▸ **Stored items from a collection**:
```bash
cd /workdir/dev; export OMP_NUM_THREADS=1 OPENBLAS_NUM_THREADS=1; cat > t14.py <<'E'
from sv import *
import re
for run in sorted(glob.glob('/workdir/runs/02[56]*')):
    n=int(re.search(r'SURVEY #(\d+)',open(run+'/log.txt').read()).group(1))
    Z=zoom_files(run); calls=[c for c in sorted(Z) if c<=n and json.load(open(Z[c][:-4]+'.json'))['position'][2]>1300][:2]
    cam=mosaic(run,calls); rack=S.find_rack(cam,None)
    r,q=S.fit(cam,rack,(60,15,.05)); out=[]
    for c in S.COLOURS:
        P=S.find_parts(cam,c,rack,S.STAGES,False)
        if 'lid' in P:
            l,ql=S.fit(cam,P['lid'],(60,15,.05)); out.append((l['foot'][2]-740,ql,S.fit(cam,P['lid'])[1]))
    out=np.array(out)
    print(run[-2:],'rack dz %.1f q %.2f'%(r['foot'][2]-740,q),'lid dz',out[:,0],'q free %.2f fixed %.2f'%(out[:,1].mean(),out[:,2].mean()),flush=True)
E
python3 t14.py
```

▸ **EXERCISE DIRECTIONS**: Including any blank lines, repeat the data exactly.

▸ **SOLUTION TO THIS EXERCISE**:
```bash
cd /workdir/dev; export OMP_NUM_THREADS=1 OPENBLAS_NUM_THREADS=1; cat > t14.py <<'E'
from sv import *
import re
for run in sorted(glob.glob('/workdir/runs/02[56]*')):
    n=int(re.search(r'SURVEY #(\d+)',open(run+'/log.txt').read()).group(1))
    Z=zoom_files(run); calls=[c for c in sorted(Z) if c<=n and json.load(open(Z[c][:-4]+'.json'))['position'][2]>1300][:2]
    cam=mosaic(run,calls); rack=S.find_rack(cam,None)
    r,q=S.fit(cam,rack,(60,15,.05)); out=[]
    for c in S.COLOURS:
        P=S.find_parts(cam,c,rack,S.STAGES,False)
        if 'lid' in P:
            l,ql=S.fit(cam,P['lid'],(60,15,.05)); out.append((l['foot'][2]-740,ql,S.fit(cam,P['lid'])[1]))
    out=np.array(out)
    print(run[-2:],'rack dz %.1f q %.2f'%(r['foot'][2]-740,q),'lid dz',out[:,0],'q free %.2f fixed %.2f'%(out[:,1].mean(),out[:,2].mean()),flush=True)
E
python3 t14.py
```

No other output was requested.